As we have covered numerous times on this blog, in 2009, the State of Massachusetts enacted the Massachusetts Pharmaceutical and Medical Device Manufacturer Code of Conduct (PCOC).
After going into effect on July 1, 2009, the PCOC requires the reporting of payments of more than $50 made to any health care practitioner by industry. Payments for 2009 were then published on the states website in late November, 2010. The legislation is very similar to the Physician Payment Sunshine Act.
We noted almost three months ago, back in December, that Massachusetts had not published its data for 2010, and was several weeks behind from 2010. Interestingly, we noted that if just one State is having difficulty posting payments on a public website and collecting payment data, what difficulties might the Centers for Medicare and Medicaid Services (CMS) have publishing payments for 50 states Sunshine Act.
Massachusetts published their data on December 27, 2011 and we waited to see when it would be reported Now, at the end of February, almost two months after the payments were finally posted, the Boston Globe actually decided to research the payments.
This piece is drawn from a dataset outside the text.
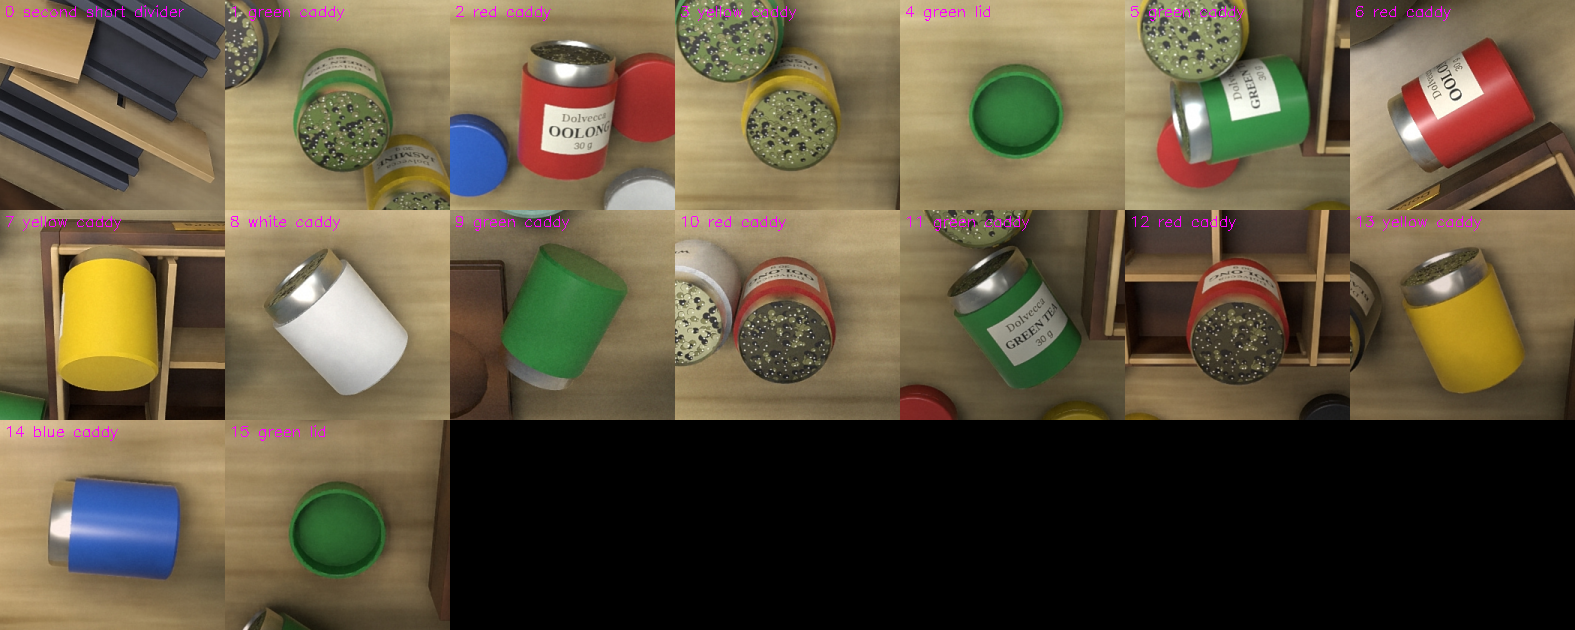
For a policy that was supposed to promote transparency and give the public information, two month delay makes the payment data seem pretty unimportant, especially since the Globe is the only publication we found in Massachusetts to have even covered the payments (and they were two months late).
The payments, which were published in mid-December, includes a list of the:
- Top 20 Manufacturers Summary (2010), which includes 620 pages of payments.
The Globe noted that the data includes $64 million in payments from hundreds of companies in 2010 for speaking, consulting, food, educational programs, marketing studies, and charitable donations. The largest portion of payments—$30 million—went to physicians. The Globe noted that comparisons with 2009 are difficult because payments for the previous year were only the second half of 2009. Nevertheless, they noted that “payments appear to have fallen,” given that they totaled $35 million for six months in 2009.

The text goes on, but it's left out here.